Starting a family is a major step forward for every adult. When you are about to start your own family, your financial focus shifts as well. While you could earn and spend your money as you'd like when single, you now have to make sure that your family's needs are met first.

Especially if you already have young kids, or children are on the way, it is essential to have a solid grip on your finances and to follow best practices to ensure a comfortable and financially secure life for your family.

Family life can be expensive: You must take care of your kids' needs, and you may even lose one income source if you or your spouse stays at home to take care of them. You'll need to hire babysitters, constantly buy new clothes for the kids, and be prepared for a whole lot more expenses.

It is no secret that a child can swallow up serious amounts of cash: Raising a child until she or he is 18 costs a middle-income household on average $245,340, according to this interactive chart by CNN Money -- enough to pay for a house or make a satisfying contribution to your retirement portfolio.

Staying in control
With a bunch of new expenses ranging from baby food to child care coming your way, it is essential to have a tight grip on your family's income and expenses. Child day care centers alone cost on average $972 per month for toddlers and $733 per month for preschoolers in the United States.

In order to stay in control of your finances you need to budget and track your cash inflows and outflows. You will soon understand how quickly you spend your money and on what items. Keep an easily accessible expense journal in which you write down every dollar that comes in and goes out.

Computer budget software and apps like Pocketsmith or YouNeedABudget can also help in getting a handle on your financial situation, and offer useful features such as bank balance forecasts and community support.

Staying in control requires you to budget. Budgeting sets limits on how much you can spend on items such as food, health care, rent or mortgage payments, child care, entertainment, etc. without breaking the bank.

Securing earnings power
If you're the breadwinner in the family, it is of great importance to protect your loved ones in case you die. This is an inconvenient topic, but you must face the fact that you won't live forever. Prudent financial planning requires that you buy life insurance coverage so that your spouse and children won't experience financial hardship in times of emotional distress.

Let an insurance broker assess which life insurance policies are right for you and your family. The universe of insurance policies is vast, and tailored solutions can be found fairly easily.

You also must make sure that your family is protected in case of an accident that would prohibit you from working again. Disability insurance is a necessity for every working family member, and even more so if you are bringing in the only income in the family.

According to information from the U.S. Social Security Administration, the average monthly benefit for disabled workers is just $1,146, and that might not be enough to finance your family's needs.

Source: U.S. Social Security Administration.

Saving for college
College tuition is expensive in the United States. According to Sallie Mae, American families spent $20,882 on average on a college education in the 2013-2014 academic year. College tuition has risen fairly steadily since the 1980s according to information from Bloomberg and the Labor Department, so it's no surprise that the college experience for today's students is far more expensive than it has been for previous generations.
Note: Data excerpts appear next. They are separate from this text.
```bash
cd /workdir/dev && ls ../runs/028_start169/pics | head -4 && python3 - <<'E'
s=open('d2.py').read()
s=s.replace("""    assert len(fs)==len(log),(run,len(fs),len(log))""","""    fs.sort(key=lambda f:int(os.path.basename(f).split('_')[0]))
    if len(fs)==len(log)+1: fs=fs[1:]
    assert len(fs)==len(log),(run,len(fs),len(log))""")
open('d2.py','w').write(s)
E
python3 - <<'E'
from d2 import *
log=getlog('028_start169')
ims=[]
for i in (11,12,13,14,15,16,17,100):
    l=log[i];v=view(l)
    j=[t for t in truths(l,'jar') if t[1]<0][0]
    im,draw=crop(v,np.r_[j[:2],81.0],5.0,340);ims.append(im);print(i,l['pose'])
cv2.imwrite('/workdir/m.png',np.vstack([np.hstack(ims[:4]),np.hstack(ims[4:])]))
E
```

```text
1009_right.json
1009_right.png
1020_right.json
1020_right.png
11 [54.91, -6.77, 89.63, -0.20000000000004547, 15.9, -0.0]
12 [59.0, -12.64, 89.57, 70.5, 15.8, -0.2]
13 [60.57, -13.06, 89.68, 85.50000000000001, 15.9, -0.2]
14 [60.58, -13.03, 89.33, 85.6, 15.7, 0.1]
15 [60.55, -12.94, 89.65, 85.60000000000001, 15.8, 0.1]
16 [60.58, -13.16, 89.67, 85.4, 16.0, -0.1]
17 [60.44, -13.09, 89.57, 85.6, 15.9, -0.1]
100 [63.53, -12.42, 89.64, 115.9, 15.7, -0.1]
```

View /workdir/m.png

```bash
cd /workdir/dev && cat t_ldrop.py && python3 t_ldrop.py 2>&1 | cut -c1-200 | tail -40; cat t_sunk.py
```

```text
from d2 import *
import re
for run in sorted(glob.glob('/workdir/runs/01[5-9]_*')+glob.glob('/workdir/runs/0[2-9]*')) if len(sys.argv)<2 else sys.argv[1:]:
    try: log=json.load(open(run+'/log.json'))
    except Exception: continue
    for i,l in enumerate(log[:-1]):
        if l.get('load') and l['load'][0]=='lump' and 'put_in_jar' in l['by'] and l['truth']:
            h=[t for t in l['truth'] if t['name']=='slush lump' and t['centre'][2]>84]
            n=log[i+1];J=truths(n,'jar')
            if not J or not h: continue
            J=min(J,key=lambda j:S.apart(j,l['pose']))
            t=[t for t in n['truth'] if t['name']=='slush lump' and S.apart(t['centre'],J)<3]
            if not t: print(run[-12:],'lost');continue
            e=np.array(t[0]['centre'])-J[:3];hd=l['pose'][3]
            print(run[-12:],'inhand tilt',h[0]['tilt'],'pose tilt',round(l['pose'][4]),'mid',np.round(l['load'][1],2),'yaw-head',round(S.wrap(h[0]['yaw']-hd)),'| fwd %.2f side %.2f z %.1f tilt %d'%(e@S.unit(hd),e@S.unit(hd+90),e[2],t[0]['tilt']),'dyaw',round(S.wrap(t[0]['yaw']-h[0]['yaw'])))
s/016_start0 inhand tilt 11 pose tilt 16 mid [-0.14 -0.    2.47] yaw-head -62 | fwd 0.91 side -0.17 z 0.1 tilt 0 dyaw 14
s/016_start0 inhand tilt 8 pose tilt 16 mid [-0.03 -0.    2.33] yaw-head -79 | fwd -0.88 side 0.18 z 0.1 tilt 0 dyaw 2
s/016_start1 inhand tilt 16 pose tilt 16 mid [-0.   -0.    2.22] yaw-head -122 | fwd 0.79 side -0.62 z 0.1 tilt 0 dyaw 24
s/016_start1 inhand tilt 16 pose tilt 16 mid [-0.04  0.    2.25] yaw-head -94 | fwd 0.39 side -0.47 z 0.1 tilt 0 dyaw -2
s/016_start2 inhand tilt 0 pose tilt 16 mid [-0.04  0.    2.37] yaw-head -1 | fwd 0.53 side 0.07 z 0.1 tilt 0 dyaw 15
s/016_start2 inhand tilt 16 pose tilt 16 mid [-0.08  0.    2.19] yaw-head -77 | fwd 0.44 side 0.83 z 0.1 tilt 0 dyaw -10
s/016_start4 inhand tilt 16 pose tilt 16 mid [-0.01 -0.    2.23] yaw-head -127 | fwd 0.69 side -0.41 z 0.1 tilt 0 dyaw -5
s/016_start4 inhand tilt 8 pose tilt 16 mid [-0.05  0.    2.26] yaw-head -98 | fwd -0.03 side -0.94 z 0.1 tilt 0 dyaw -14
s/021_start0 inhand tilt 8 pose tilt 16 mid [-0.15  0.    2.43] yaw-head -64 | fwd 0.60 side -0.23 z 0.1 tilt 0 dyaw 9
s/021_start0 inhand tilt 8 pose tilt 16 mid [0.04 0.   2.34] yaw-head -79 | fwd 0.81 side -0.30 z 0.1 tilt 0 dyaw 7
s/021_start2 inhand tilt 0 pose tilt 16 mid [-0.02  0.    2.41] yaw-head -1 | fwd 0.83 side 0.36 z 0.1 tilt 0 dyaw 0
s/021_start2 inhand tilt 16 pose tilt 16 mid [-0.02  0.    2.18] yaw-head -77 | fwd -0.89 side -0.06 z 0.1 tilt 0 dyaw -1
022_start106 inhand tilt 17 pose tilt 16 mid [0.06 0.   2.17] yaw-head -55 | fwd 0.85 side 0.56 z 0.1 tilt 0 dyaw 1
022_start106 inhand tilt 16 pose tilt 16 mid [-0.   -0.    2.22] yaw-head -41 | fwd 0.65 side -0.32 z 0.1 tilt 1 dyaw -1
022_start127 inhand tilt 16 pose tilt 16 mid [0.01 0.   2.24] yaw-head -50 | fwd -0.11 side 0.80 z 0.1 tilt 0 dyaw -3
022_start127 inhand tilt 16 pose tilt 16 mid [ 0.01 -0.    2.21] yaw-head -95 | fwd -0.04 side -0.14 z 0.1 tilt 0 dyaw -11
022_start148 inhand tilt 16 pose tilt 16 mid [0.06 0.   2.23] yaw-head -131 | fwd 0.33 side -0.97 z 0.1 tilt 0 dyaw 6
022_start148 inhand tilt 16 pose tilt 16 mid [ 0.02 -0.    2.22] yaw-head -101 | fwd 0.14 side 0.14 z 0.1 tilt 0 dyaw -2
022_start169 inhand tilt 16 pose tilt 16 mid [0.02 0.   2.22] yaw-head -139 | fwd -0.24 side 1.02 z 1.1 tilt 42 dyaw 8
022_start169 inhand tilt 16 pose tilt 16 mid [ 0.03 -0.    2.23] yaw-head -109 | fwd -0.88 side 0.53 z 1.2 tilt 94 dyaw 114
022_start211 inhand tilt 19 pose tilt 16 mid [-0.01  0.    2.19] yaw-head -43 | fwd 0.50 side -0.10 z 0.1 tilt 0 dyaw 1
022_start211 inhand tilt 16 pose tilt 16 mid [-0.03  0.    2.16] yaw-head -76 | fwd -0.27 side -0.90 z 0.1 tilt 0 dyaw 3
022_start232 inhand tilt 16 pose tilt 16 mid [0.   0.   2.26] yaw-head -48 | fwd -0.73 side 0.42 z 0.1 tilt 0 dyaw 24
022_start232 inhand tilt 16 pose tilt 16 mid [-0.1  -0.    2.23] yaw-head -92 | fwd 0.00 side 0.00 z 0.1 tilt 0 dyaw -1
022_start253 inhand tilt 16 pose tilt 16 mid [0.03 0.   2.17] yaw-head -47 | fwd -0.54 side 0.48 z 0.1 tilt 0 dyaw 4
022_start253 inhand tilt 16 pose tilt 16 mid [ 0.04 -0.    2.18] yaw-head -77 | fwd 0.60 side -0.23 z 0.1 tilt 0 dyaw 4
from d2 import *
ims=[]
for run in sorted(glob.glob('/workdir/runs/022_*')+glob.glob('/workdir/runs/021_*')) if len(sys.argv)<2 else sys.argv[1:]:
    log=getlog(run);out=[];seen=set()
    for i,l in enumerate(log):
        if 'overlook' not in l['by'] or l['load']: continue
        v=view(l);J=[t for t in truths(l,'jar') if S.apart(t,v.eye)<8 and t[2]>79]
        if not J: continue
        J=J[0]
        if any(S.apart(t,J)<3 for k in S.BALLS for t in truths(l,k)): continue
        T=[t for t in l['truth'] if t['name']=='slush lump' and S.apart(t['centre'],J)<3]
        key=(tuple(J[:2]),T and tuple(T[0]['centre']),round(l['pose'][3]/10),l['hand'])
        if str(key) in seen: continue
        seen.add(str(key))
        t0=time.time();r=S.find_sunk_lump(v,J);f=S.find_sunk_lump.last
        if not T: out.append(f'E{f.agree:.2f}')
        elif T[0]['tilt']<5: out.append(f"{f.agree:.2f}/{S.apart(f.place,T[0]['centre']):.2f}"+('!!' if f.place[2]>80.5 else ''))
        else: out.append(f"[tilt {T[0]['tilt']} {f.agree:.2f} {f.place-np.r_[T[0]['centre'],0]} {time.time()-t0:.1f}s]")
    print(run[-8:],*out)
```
The average amount paid for a college education in the United States has also risen a whopping 21% from $17,200 in the 2007-2008 academic year to $20,882 in 2013-2014, which makes college affordability indeed a dominant issue for the average American family.

Americans still rely heavily on their parents to finance their college education, as Sallie Mae's "How America Pays For College 2014" report notes. Parental income and savings paid 30% of college costs in 2014, while grants and scholarships exceeded this source of funding slightly with a share of 31%. Other notable finance sources for a college education in the United States include: student borrowings (15%), student income and savings (12%), borrowings from parents (7%) and relatives and friends helping out (4%).

The best thing you can do to facilitate a college education is to open a savings account when your child is born, and then make steady monthly contributions to the account over the next two decades.

Depending on how much you can afford to contribute (even $30 a month will make a difference if compounded for 18-20 years), your child will have a much easier time meeting college expenses with support from your savings cushion.

The Foolish takeaway
Starting a family, unfortunately, requires you to plan for the unthinkable. Protecting your family against financial hardship is a key responsibility for every spouse and parent.

Sound financial behavior and the use of insurance policies to mitigate earnings risk should be at the top of your to-do list. Budgeting and organizing your finances are additional responsibilities you will have to master in order to afford your family a carefree financial future.